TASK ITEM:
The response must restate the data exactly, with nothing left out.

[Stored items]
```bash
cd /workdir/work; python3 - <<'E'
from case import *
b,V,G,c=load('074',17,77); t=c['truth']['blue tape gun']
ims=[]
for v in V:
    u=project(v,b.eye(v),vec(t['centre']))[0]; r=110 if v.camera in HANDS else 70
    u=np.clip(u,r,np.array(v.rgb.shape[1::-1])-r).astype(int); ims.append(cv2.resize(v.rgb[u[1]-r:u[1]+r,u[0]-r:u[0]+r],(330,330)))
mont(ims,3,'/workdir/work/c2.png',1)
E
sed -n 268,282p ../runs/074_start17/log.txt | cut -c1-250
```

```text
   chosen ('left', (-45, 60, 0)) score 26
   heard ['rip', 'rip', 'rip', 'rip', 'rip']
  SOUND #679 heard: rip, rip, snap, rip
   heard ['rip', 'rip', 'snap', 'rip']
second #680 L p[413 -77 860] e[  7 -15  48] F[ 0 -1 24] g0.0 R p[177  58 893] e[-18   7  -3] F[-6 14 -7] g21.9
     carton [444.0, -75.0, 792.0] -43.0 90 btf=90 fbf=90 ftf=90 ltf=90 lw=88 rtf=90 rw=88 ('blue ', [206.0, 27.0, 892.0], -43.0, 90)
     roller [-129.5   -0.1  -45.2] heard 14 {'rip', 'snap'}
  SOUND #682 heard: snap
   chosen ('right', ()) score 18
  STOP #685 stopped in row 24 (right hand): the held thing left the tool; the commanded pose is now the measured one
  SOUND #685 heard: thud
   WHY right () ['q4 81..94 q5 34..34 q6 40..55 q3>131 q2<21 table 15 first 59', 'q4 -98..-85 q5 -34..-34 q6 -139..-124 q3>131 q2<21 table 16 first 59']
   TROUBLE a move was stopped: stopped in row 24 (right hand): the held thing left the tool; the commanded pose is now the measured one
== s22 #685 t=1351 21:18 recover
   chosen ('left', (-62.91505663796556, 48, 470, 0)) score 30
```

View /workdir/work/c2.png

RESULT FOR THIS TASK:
```bash
cd /workdir/work; python3 - <<'E'
from case import *
b,V,G,c=load('074',17,77); t=c['truth']['blue tape gun']
ims=[]
for v in V:
    u=project(v,b.eye(v),vec(t['centre']))[0]; r=110 if v.camera in HANDS else 70
    u=np.clip(u,r,np.array(v.rgb.shape[1::-1])-r).astype(int); ims.append(cv2.resize(v.rgb[u[1]-r:u[1]+r,u[0]-r:u[0]+r],(330,330)))
mont(ims,3,'/workdir/work/c2.png',1)
E
sed -n 268,282p ../runs/074_start17/log.txt | cut -c1-250
```

```text
   chosen ('left', (-45, 60, 0)) score 26
   heard ['rip', 'rip', 'rip', 'rip', 'rip']
  SOUND #679 heard: rip, rip, snap, rip
   heard ['rip', 'rip', 'snap', 'rip']
second #680 L p[413 -77 860] e[  7 -15  48] F[ 0 -1 24] g0.0 R p[177  58 893] e[-18   7  -3] F[-6 14 -7] g21.9
     carton [444.0, -75.0, 792.0] -43.0 90 btf=90 fbf=90 ftf=90 ltf=90 lw=88 rtf=90 rw=88 ('blue ', [206.0, 27.0, 892.0], -43.0, 90)
     roller [-129.5   -0.1  -45.2] heard 14 {'rip', 'snap'}
  SOUND #682 heard: snap
   chosen ('right', ()) score 18
  STOP #685 stopped in row 24 (right hand): the held thing left the tool; the commanded pose is now the measured one
  SOUND #685 heard: thud
   WHY right () ['q4 81..94 q5 34..34 q6 40..55 q3>131 q2<21 table 15 first 59', 'q4 -98..-85 q5 -34..-34 q6 -139..-124 q3>131 q2<21 table 16 first 59']
   TROUBLE a move was stopped: stopped in row 24 (right hand): the held thing left the tool; the commanded pose is now the measured one
== s22 #685 t=1351 21:18 recover
   chosen ('left', (-62.91505663796556, 48, 470, 0)) score 30
```

View /workdir/work/c2.png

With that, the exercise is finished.